For months, residents in South Walkerville have complained about the blaring train whistles that are increasing in frequency.

The process to silence the trains will cost millions of dollars and will be a lengthy process.

“You're dealing with federal regulations here. It could take three or four years before we finally get an answer,” said Ward 4 Coun. Mark McKenzie.

“The noise has affected our health,” said John West, South Walkerville resident. “It has caused sleep problems.”

West is among a number of residents in the neighbourhood calling on the Essex Terminal Railway (ETR) to stop running trains between 9 p.m. and 7 a.m.

ETR has told the city, whistling cessation is not feasible in the area.

“The Canadian operating rules require all trains to whistle whenever they approach a public grade crossing. It's to protect the public as well as provide safe operation of our railway,” said, Tony De Thomasis, president and CEO of ETR.

Transport Canada says requirements for warning systems at public crossings must be met before whistling can be stopped.

“The requirements may include flashing lights, bells and gates. Once this is met, the municipality can work with the railway on whistle cessation,” a Transport Canada spokesperson said in a statement.

Upgrading two level crossings at Benjamin Avenue and Hall Avenue would cost around $3 million, according to Windsor’s transportation planning senior engineer Jeff Hagan.
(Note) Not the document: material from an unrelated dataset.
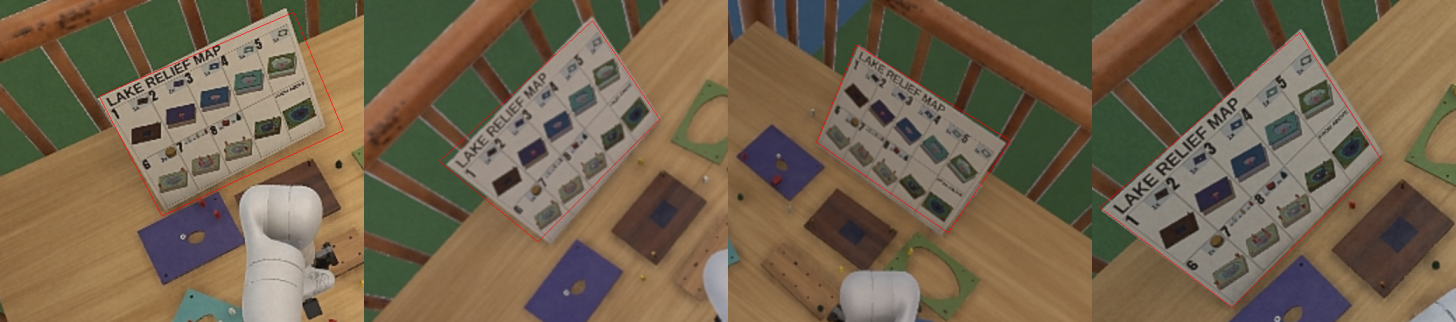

McKenzie was shocked at the high price tag for the updates.

“They were saying it's because there is no infrastructure here, there has never been infrastructure,” he said.

He plans to reach out to Transport Canada to see if there are any grants available that could fund warning system upgrades in Walkerville.

In the meantime, McKenzie wants ETR to reduce the volume of train horns to the federally regulated minimum levels. The lowest level allowed is 96 decibels, which is equivalent to the sound of a gas lawn mower.

“We regularly test our train whistles and they do not exceed the 96 decibels,” said De Thomasis.

Those who live nearby the tracks, including Mckenzie, disagree.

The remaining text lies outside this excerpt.